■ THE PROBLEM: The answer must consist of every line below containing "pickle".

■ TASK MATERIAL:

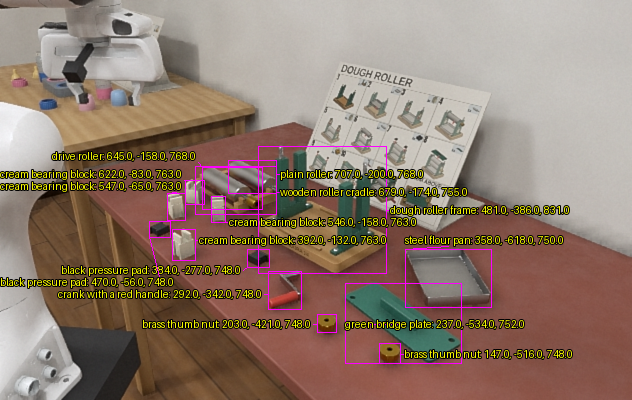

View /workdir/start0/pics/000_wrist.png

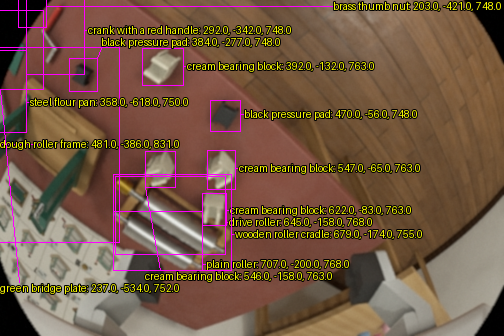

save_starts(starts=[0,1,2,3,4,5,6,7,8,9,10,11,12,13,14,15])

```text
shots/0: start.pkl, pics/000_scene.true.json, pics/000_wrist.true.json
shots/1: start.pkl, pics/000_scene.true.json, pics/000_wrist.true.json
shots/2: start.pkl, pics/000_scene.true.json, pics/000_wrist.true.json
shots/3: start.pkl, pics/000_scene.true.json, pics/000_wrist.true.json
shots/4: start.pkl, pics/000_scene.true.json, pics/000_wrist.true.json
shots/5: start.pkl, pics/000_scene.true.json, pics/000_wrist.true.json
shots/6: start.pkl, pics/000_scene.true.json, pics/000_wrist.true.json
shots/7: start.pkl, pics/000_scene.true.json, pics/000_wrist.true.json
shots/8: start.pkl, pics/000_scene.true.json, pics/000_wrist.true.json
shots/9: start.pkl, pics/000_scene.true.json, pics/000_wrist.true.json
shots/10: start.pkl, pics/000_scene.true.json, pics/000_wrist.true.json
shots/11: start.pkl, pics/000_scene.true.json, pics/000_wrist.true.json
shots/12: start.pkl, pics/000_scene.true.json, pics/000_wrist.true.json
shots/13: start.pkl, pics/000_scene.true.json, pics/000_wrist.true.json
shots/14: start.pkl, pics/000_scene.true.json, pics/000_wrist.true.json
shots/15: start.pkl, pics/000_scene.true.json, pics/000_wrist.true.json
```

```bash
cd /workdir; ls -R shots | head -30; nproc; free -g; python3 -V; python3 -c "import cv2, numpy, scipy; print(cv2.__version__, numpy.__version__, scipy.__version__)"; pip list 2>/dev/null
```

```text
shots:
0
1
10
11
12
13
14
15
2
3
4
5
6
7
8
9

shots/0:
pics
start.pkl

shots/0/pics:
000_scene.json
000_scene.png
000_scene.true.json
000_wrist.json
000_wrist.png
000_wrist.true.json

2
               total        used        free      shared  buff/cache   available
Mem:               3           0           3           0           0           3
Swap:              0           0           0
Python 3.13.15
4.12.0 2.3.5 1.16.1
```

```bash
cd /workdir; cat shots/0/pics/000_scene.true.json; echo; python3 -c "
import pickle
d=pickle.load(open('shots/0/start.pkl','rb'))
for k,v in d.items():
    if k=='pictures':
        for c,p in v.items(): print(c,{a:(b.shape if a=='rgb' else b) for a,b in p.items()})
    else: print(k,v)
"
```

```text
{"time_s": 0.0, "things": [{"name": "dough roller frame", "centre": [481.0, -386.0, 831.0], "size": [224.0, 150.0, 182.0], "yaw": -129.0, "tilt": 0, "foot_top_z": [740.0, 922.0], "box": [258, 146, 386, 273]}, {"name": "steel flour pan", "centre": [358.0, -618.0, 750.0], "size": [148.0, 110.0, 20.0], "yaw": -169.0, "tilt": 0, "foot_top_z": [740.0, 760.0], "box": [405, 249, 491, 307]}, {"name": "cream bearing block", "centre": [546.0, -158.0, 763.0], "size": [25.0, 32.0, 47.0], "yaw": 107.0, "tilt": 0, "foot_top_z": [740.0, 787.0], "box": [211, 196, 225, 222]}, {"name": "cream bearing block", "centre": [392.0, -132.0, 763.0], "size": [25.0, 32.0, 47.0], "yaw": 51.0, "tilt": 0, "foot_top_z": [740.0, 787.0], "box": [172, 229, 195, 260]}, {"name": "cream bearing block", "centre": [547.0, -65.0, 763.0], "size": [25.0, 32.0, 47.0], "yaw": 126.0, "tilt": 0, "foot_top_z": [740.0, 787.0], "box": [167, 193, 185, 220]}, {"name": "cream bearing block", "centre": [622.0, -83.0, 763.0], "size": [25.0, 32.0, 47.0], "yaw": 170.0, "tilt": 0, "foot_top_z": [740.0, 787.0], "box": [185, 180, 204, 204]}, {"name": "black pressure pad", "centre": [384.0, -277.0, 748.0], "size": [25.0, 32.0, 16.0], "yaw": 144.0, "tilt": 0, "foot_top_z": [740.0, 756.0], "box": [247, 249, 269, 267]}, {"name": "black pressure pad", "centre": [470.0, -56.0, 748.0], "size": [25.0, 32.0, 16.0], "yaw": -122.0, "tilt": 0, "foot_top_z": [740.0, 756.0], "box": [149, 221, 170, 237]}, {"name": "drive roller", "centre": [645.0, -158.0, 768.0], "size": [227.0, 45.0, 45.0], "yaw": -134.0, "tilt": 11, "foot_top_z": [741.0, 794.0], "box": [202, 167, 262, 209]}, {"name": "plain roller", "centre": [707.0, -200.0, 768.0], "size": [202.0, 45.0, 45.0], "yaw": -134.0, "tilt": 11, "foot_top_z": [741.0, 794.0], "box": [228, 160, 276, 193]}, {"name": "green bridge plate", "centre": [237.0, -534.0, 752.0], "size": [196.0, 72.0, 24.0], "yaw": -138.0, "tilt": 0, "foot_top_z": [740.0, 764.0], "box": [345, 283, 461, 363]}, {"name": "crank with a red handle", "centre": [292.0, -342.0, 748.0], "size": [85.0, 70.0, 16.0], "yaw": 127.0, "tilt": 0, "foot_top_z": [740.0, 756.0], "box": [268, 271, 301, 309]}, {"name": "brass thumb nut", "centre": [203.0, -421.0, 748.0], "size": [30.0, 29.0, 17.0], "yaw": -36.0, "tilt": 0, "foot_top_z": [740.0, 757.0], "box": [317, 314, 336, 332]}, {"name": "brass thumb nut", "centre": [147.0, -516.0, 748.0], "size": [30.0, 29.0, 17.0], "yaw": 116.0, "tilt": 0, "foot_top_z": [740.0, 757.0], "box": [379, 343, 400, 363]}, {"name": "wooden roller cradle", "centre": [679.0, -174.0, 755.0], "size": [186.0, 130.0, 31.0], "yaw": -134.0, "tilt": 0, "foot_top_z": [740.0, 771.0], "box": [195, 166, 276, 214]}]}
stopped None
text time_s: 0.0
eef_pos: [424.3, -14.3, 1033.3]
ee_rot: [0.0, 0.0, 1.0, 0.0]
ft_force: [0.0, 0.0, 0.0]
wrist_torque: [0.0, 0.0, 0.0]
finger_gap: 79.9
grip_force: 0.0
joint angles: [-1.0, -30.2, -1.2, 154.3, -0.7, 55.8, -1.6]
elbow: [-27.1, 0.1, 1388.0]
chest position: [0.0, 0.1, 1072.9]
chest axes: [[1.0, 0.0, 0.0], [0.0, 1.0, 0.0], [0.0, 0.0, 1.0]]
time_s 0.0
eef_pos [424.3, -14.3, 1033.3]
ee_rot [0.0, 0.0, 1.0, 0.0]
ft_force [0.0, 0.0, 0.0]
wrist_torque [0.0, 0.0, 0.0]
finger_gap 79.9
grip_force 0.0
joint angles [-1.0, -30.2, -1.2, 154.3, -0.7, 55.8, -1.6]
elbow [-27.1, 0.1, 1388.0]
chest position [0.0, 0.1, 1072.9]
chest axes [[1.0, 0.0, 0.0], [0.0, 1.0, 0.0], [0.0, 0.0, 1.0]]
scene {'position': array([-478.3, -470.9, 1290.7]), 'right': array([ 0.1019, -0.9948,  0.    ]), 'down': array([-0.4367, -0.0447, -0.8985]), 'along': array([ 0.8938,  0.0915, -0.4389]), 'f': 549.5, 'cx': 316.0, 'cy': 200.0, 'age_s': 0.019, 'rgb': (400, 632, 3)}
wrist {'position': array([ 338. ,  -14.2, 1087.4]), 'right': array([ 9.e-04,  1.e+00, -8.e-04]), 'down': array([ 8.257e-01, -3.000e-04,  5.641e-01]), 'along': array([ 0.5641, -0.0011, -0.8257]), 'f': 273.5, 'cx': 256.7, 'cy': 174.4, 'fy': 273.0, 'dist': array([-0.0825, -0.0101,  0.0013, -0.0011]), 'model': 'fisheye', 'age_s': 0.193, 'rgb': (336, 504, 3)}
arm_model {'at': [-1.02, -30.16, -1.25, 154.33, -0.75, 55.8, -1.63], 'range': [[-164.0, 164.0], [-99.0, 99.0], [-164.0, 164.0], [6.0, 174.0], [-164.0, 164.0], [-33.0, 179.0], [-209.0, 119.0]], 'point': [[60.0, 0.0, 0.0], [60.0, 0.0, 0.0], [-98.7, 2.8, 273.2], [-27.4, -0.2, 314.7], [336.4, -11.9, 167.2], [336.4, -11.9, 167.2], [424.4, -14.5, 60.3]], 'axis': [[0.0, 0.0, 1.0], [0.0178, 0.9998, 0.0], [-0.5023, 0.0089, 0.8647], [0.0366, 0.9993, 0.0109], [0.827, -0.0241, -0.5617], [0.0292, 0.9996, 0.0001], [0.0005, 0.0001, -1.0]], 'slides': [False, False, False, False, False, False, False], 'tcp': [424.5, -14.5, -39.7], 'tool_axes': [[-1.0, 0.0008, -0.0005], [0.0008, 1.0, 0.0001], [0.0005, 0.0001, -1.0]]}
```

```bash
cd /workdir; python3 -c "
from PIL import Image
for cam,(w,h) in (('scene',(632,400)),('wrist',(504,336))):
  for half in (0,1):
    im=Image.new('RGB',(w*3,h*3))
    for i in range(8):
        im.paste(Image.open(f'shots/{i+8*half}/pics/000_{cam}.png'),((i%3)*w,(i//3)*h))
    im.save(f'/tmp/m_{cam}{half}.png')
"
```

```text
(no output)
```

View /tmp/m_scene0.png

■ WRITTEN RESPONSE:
import pickle
d=pickle.load(open('shots/0/start.pkl','rb'))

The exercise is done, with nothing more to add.